With his ink strokes, he set black against white, sometimes twisted, sometimes symmetrical. His writing was integrated into the iconic oval: his logo, recognisable among thousands. The trio is no longer with us, but their spirit lives on. Each new creation offers an opportunity to remember them. To design the bottle for Eau Capitale, diptyque commissioned Pierre Marie, an ornamentalist (as he calls himself) and long-time collaborator of the house. His exuberant images, strongly inspired by the Modern Style and English Art Nouveau, read like a novel: from the front to the back of the bottle, from the outside to the inside, as if you were turning the pages to find out more.
The birth of chypre
If you look closely, there are – apart from the aforementioned bathroom – a surprising number of other connections between diptyque and this brief period around the turn of the century: the swan, then a symbol of feminine grace, has long been present in the brand's iconography and shapes the identity of l'Ombre dans l'Eau. The same applies to the peacock with its incomparable plumage, another symbolic bird of the Belle Époque, which has appeared on the panoramic illustration of the l'Eau perfume since 1968. Orientalism was a true passion of the founders Desmond Knox-Leet, Christiane Gautrot and Yves Coueslant. English painters and graphic artists such as Arthur Rackham, Aubrey Beardsley and William Morris inspired Desmond with their indescribably beautiful, stylised book illustrations for the design templates for the vignettes that would adorn the bottles in future. At the same time, the art of perfumery was reinventing itself through the use of chemical fragrances and entering the modern era. Joseph Marie François Spoturno, better known by his alias François Coty, is considered the founder of this development. What remains of his work? In terms of material, virtually nothing: a few metal containers in a safe in the fragrance archive, the Osmothèque in Versailles. Culturally, however, it laid the foundation for what was considered the pinnacle of ‘Parisian chic’ for decades and became the most famous fragrance structure in the history of perfume: chypre.

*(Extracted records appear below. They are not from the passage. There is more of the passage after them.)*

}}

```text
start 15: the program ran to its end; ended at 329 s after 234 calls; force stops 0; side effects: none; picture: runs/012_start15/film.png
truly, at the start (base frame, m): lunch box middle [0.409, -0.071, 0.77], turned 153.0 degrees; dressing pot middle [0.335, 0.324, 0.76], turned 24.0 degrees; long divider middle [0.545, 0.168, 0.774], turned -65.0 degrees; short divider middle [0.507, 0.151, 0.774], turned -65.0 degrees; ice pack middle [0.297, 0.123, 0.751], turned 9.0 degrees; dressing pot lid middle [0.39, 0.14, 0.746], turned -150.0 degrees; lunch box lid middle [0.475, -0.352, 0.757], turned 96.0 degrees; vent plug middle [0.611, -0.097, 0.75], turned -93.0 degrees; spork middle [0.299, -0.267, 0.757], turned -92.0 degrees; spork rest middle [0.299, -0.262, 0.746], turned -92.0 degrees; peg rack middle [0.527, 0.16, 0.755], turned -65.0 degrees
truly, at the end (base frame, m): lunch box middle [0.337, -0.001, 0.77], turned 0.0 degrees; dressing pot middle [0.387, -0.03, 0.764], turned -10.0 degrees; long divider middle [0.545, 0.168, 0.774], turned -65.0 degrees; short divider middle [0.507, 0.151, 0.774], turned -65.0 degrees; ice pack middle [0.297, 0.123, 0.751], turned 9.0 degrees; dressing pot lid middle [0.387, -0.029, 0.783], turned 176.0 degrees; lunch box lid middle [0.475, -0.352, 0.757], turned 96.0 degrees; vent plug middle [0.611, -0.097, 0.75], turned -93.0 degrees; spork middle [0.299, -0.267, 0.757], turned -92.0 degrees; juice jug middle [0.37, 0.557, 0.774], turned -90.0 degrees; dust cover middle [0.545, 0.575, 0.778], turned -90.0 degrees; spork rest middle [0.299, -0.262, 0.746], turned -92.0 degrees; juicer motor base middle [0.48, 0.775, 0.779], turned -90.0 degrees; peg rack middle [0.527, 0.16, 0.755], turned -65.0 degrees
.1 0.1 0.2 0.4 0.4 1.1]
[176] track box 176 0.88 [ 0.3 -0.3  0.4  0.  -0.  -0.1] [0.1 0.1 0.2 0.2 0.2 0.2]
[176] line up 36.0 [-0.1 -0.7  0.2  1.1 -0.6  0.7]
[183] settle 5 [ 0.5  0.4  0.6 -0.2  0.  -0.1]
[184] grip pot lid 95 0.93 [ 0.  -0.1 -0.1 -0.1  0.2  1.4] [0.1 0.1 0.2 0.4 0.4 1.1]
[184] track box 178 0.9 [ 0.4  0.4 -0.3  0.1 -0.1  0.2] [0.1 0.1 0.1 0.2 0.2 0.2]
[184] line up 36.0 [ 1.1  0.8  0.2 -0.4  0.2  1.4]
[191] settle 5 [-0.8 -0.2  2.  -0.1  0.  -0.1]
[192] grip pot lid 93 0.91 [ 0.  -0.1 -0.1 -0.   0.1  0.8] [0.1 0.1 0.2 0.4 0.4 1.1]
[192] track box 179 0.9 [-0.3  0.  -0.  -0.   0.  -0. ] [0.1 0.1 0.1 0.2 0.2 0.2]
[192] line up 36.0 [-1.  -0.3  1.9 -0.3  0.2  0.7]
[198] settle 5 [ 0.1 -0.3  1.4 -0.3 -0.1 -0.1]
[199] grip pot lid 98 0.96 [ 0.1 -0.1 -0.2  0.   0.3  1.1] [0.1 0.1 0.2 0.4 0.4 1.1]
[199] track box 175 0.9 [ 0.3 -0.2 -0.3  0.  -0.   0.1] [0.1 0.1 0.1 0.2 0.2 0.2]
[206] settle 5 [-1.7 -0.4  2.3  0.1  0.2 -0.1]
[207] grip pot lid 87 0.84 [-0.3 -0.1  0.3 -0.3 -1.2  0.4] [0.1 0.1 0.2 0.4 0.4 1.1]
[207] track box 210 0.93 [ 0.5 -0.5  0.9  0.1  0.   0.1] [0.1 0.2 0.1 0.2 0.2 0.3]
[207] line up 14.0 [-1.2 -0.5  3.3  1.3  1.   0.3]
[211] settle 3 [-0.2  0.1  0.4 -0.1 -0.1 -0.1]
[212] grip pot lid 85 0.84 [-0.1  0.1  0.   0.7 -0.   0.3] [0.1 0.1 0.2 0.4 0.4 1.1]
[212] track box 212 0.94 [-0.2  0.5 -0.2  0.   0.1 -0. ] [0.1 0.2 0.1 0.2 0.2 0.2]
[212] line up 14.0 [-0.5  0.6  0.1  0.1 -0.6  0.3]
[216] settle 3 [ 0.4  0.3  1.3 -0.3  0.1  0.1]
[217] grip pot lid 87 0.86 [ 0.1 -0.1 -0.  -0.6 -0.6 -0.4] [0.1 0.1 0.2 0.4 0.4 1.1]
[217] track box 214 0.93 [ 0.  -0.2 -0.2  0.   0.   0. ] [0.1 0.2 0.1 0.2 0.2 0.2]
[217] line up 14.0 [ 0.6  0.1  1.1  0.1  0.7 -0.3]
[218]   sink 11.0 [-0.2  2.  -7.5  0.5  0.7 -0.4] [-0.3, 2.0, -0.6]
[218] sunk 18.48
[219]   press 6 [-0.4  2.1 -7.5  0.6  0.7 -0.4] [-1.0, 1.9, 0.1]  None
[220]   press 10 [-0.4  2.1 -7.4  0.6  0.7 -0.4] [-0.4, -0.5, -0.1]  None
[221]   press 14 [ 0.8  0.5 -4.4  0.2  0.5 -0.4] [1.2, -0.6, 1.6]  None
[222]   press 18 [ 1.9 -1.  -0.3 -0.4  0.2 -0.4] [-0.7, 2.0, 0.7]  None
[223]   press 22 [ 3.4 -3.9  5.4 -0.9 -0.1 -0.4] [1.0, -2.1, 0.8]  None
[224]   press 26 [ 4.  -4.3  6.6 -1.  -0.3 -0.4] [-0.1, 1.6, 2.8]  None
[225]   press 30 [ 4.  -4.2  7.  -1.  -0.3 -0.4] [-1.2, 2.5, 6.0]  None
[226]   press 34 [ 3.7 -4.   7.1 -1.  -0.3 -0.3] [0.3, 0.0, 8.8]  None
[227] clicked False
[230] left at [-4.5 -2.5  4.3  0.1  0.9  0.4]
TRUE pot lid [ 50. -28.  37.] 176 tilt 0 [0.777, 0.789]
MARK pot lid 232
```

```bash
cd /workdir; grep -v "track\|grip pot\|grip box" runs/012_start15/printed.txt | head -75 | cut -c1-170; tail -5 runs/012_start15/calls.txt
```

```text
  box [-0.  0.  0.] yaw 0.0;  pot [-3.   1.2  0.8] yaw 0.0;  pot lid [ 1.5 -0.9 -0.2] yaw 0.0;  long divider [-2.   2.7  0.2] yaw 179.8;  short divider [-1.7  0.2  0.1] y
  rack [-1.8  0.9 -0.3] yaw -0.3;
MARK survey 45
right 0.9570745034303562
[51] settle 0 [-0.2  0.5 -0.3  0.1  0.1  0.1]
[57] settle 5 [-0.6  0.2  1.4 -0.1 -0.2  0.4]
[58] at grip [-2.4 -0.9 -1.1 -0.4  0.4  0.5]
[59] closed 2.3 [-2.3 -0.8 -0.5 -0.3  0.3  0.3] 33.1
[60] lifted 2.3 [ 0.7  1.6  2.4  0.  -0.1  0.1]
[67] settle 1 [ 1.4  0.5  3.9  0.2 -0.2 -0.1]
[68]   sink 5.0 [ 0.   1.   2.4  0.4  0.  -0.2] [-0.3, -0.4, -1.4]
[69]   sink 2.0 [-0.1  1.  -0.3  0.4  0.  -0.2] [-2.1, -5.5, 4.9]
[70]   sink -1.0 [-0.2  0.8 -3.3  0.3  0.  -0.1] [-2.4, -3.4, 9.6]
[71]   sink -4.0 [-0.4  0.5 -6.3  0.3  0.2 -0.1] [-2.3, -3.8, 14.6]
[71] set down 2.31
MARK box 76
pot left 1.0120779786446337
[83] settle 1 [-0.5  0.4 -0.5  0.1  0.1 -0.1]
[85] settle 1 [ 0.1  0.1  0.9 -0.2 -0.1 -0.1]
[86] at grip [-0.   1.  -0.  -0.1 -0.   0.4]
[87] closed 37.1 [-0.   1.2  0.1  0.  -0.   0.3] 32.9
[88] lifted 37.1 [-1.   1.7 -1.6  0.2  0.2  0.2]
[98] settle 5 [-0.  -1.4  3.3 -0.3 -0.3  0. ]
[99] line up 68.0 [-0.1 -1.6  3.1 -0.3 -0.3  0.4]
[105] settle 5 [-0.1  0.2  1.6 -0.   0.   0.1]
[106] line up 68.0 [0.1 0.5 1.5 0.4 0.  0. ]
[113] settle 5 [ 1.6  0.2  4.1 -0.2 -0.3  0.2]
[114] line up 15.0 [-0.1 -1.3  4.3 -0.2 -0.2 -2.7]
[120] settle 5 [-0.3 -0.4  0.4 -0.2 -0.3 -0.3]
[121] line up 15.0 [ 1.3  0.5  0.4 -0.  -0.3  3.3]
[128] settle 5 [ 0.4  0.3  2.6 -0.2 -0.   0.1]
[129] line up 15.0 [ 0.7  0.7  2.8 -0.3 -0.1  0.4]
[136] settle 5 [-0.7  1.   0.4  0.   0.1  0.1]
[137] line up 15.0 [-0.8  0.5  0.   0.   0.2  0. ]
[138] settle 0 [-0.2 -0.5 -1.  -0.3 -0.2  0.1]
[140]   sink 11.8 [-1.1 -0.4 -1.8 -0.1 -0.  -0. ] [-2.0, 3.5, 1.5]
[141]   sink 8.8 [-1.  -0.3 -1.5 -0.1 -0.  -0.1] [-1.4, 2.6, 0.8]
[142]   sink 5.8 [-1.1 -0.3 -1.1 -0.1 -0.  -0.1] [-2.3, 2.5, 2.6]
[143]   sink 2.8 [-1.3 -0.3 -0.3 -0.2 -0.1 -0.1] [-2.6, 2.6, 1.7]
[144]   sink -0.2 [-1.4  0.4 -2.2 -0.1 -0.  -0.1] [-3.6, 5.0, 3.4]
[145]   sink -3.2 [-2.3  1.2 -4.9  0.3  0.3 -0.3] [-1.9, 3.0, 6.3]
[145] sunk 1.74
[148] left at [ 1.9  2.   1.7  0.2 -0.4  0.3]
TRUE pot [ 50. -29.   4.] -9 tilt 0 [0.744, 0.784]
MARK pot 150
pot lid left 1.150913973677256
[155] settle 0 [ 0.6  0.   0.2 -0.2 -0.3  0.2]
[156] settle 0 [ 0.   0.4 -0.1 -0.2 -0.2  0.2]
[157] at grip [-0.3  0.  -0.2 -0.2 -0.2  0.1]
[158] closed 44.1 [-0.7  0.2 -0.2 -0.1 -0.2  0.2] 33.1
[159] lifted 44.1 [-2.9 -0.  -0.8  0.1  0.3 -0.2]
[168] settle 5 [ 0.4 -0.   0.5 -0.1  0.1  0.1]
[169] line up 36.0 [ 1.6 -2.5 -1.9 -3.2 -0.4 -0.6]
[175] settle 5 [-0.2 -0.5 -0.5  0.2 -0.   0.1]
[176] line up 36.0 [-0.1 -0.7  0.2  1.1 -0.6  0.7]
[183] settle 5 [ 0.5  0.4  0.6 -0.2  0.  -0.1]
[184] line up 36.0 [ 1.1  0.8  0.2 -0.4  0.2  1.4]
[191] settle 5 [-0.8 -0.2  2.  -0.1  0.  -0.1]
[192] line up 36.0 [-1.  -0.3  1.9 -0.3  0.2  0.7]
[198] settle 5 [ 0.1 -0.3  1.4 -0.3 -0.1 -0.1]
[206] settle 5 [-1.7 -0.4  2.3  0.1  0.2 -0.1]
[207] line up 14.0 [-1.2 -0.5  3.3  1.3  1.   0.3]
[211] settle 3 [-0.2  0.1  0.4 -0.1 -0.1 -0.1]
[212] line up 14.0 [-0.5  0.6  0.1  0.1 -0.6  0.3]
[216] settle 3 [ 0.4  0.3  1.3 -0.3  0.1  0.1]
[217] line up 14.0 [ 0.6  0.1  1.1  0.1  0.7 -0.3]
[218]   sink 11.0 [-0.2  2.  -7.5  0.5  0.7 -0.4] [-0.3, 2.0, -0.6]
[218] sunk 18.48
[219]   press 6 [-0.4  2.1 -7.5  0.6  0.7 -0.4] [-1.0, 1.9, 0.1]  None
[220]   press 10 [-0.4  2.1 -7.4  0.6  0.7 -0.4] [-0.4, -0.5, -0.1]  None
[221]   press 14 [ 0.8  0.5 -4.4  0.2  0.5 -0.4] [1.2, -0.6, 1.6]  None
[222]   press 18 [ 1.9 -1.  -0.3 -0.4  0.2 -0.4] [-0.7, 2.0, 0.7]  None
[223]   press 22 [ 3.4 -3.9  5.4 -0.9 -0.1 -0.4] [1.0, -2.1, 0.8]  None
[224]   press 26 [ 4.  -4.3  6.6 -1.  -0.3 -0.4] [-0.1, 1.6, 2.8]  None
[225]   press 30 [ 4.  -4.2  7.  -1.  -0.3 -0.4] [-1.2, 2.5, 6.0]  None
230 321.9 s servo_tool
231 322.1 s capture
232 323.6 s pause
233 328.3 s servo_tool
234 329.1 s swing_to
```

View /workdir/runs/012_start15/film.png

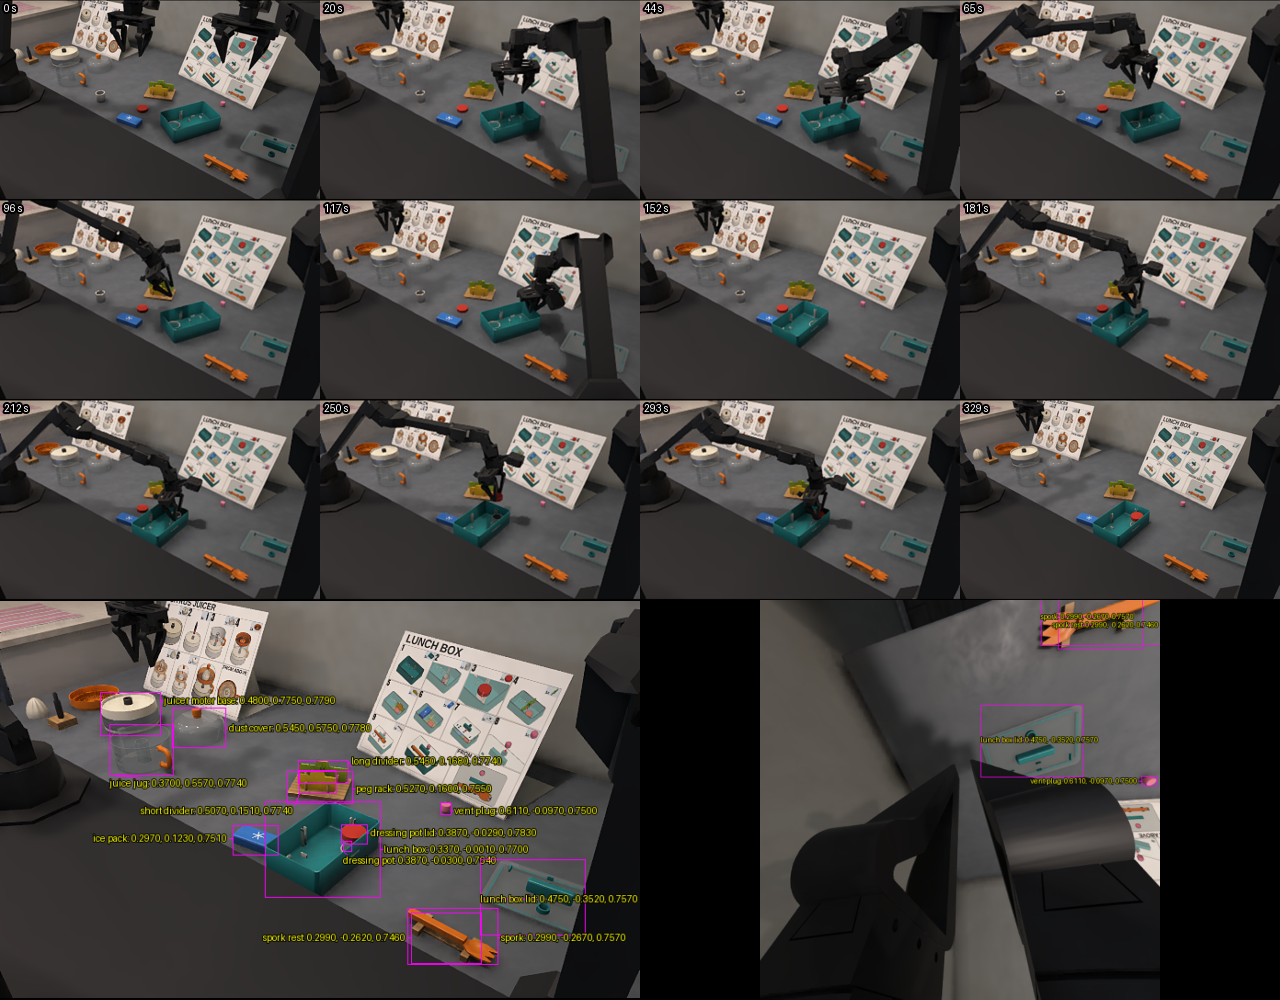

The story behind it: Chypre is a fragrance architecture that results from the boiling points and respective evaporation rates of the raw materials used. Chypre: First, citrus or green notes such as bergamot and verbena flash for 5 to 30 minutes. Floral, spicy or fruity notes such as rose and jasmine then take over and carry the fragrance for one to several hours... What remains are woody and root accents, gum resin and absolutes, which sometimes linger for a whole day: patchouli and oak moss. The whole thing takes the form of a pyramid, from the top to the base: top, heart, base.